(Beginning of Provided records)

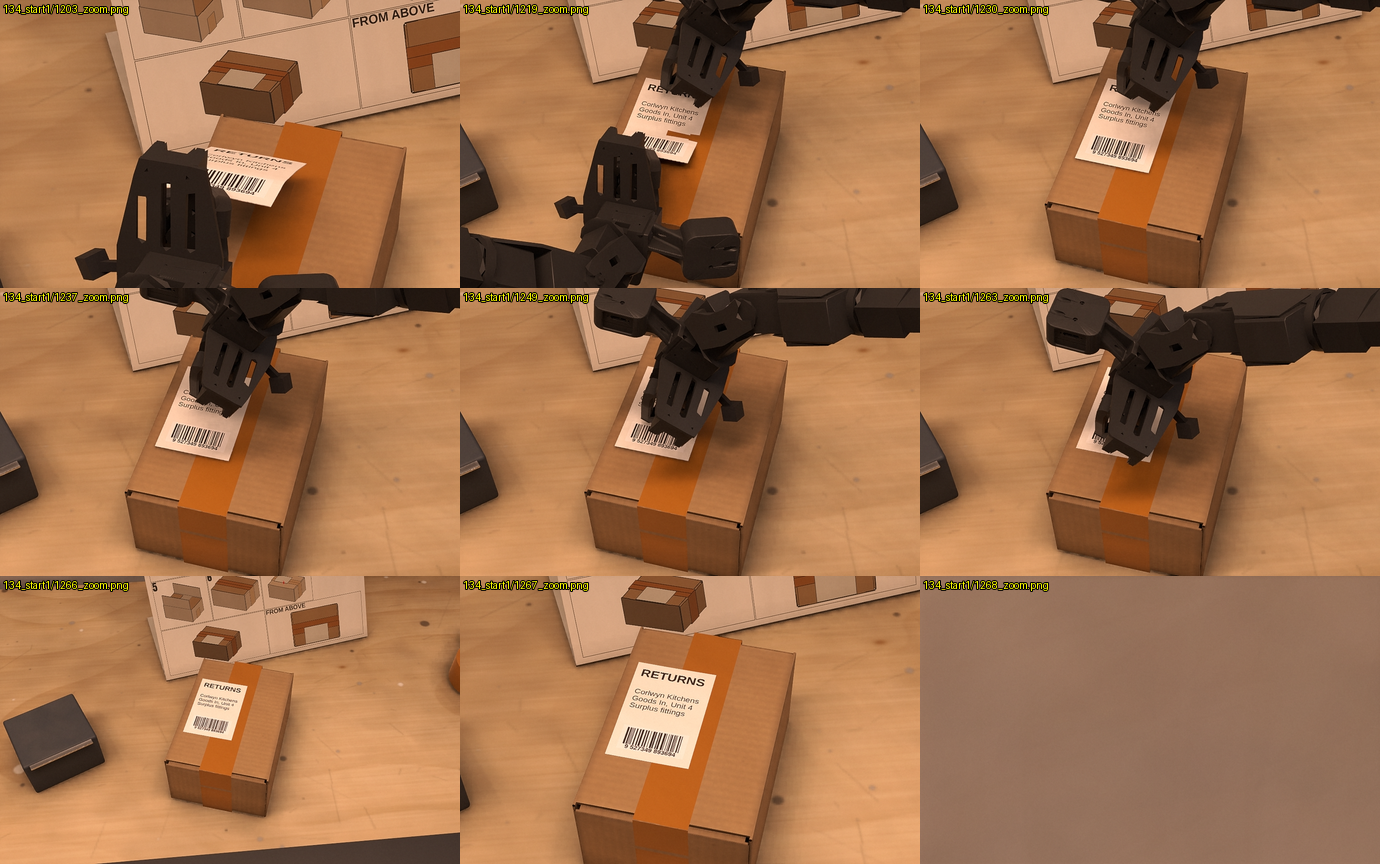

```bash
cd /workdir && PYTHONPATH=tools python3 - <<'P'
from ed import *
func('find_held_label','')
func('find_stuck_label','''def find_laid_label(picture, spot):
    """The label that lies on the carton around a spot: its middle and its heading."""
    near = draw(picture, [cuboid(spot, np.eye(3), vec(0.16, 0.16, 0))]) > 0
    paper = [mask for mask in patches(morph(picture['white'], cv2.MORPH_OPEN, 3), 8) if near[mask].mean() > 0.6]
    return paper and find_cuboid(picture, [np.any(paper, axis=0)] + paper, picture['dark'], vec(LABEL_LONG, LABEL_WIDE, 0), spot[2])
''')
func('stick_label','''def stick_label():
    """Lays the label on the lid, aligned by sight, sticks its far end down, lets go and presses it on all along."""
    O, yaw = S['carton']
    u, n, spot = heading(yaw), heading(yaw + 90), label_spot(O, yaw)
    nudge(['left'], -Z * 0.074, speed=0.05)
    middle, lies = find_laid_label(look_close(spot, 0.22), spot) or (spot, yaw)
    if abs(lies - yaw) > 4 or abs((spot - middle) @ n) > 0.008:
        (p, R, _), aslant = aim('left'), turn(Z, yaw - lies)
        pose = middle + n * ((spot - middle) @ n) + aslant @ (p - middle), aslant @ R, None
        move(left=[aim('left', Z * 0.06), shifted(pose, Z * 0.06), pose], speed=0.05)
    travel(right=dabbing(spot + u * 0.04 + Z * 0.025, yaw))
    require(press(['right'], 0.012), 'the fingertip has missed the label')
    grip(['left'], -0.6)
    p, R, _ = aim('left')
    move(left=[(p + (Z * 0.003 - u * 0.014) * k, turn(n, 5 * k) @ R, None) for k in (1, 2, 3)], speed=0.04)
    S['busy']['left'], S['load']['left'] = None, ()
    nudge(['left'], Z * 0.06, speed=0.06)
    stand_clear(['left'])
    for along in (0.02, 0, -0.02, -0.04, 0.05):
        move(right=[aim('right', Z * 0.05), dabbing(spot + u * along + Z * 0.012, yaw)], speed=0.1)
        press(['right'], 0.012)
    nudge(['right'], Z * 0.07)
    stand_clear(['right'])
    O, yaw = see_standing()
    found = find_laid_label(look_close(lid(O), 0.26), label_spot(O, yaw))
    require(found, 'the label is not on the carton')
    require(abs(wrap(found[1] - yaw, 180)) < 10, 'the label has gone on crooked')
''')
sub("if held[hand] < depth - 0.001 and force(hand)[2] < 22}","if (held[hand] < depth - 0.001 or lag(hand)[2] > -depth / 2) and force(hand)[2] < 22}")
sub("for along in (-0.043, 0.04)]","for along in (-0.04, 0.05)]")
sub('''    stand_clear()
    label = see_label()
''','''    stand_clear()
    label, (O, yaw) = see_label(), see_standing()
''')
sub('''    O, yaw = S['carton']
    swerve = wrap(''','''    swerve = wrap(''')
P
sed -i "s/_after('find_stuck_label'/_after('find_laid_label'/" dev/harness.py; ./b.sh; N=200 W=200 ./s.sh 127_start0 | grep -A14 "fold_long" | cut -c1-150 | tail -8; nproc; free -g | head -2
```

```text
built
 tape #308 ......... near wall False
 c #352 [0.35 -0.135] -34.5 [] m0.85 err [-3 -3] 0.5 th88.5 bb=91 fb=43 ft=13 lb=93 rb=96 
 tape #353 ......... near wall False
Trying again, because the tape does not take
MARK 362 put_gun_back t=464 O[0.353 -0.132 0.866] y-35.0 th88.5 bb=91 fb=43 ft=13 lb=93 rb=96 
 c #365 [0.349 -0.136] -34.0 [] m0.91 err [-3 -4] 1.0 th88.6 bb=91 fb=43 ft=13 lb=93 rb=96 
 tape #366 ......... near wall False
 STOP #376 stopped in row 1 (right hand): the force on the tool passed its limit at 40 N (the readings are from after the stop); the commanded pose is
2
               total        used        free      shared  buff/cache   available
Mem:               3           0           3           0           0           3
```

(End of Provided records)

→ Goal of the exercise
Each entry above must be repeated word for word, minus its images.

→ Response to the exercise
```bash
cd /workdir && PYTHONPATH=tools python3 - <<'P'
from ed import *
func('find_held_label','')
func('find_stuck_label','''def find_laid_label(picture, spot):
    """The label that lies on the carton around a spot: its middle and its heading."""
    near = draw(picture, [cuboid(spot, np.eye(3), vec(0.16, 0.16, 0))]) > 0
    paper = [mask for mask in patches(morph(picture['white'], cv2.MORPH_OPEN, 3), 8) if near[mask].mean() > 0.6]
    return paper and find_cuboid(picture, [np.any(paper, axis=0)] + paper, picture['dark'], vec(LABEL_LONG, LABEL_WIDE, 0), spot[2])
''')
func('stick_label','''def stick_label():
    """Lays the label on the lid, aligned by sight, sticks its far end down, lets go and presses it on all along."""
    O, yaw = S['carton']
    u, n, spot = heading(yaw), heading(yaw + 90), label_spot(O, yaw)
    nudge(['left'], -Z * 0.074, speed=0.05)
    middle, lies = find_laid_label(look_close(spot, 0.22), spot) or (spot, yaw)
    if abs(lies - yaw) > 4 or abs((spot - middle) @ n) > 0.008:
        (p, R, _), aslant = aim('left'), turn(Z, yaw - lies)
        pose = middle + n * ((spot - middle) @ n) + aslant @ (p - middle), aslant @ R, None
        move(left=[aim('left', Z * 0.06), shifted(pose, Z * 0.06), pose], speed=0.05)
    travel(right=dabbing(spot + u * 0.04 + Z * 0.025, yaw))
    require(press(['right'], 0.012), 'the fingertip has missed the label')
    grip(['left'], -0.6)
    p, R, _ = aim('left')
    move(left=[(p + (Z * 0.003 - u * 0.014) * k, turn(n, 5 * k) @ R, None) for k in (1, 2, 3)], speed=0.04)
    S['busy']['left'], S['load']['left'] = None, ()
    nudge(['left'], Z * 0.06, speed=0.06)
    stand_clear(['left'])
    for along in (0.02, 0, -0.02, -0.04, 0.05):
        move(right=[aim('right', Z * 0.05), dabbing(spot + u * along + Z * 0.012, yaw)], speed=0.1)
        press(['right'], 0.012)
    nudge(['right'], Z * 0.07)
    stand_clear(['right'])
    O, yaw = see_standing()
    found = find_laid_label(look_close(lid(O), 0.26), label_spot(O, yaw))
    require(found, 'the label is not on the carton')
    require(abs(wrap(found[1] - yaw, 180)) < 10, 'the label has gone on crooked')
''')
sub("if held[hand] < depth - 0.001 and force(hand)[2] < 22}","if (held[hand] < depth - 0.001 or lag(hand)[2] > -depth / 2) and force(hand)[2] < 22}")
sub("for along in (-0.043, 0.04)]","for along in (-0.04, 0.05)]")
sub('''    stand_clear()
    label = see_label()
''','''    stand_clear()
    label, (O, yaw) = see_label(), see_standing()
''')
sub('''    O, yaw = S['carton']
    swerve = wrap(''','''    swerve = wrap(''')
P
sed -i "s/_after('find_stuck_label'/_after('find_laid_label'/" dev/harness.py; ./b.sh; N=200 W=200 ./s.sh 127_start0 | grep -A14 "fold_long" | cut -c1-150 | tail -8; nproc; free -g | head -2
```

```text
built
 tape #308 ......... near wall False
 c #352 [0.35 -0.135] -34.5 [] m0.85 err [-3 -3] 0.5 th88.5 bb=91 fb=43 ft=13 lb=93 rb=96 
 tape #353 ......... near wall False
Trying again, because the tape does not take
MARK 362 put_gun_back t=464 O[0.353 -0.132 0.866] y-35.0 th88.5 bb=91 fb=43 ft=13 lb=93 rb=96 
 c #365 [0.349 -0.136] -34.0 [] m0.91 err [-3 -4] 1.0 th88.6 bb=91 fb=43 ft=13 lb=93 rb=96 
 tape #366 ......... near wall False
 STOP #376 stopped in row 1 (right hand): the force on the tool passed its limit at 40 N (the readings are from after the stop); the commanded pose is
2
               total        used        free      shared  buff/cache   available
Mem:               3           0           3           0           0           3
```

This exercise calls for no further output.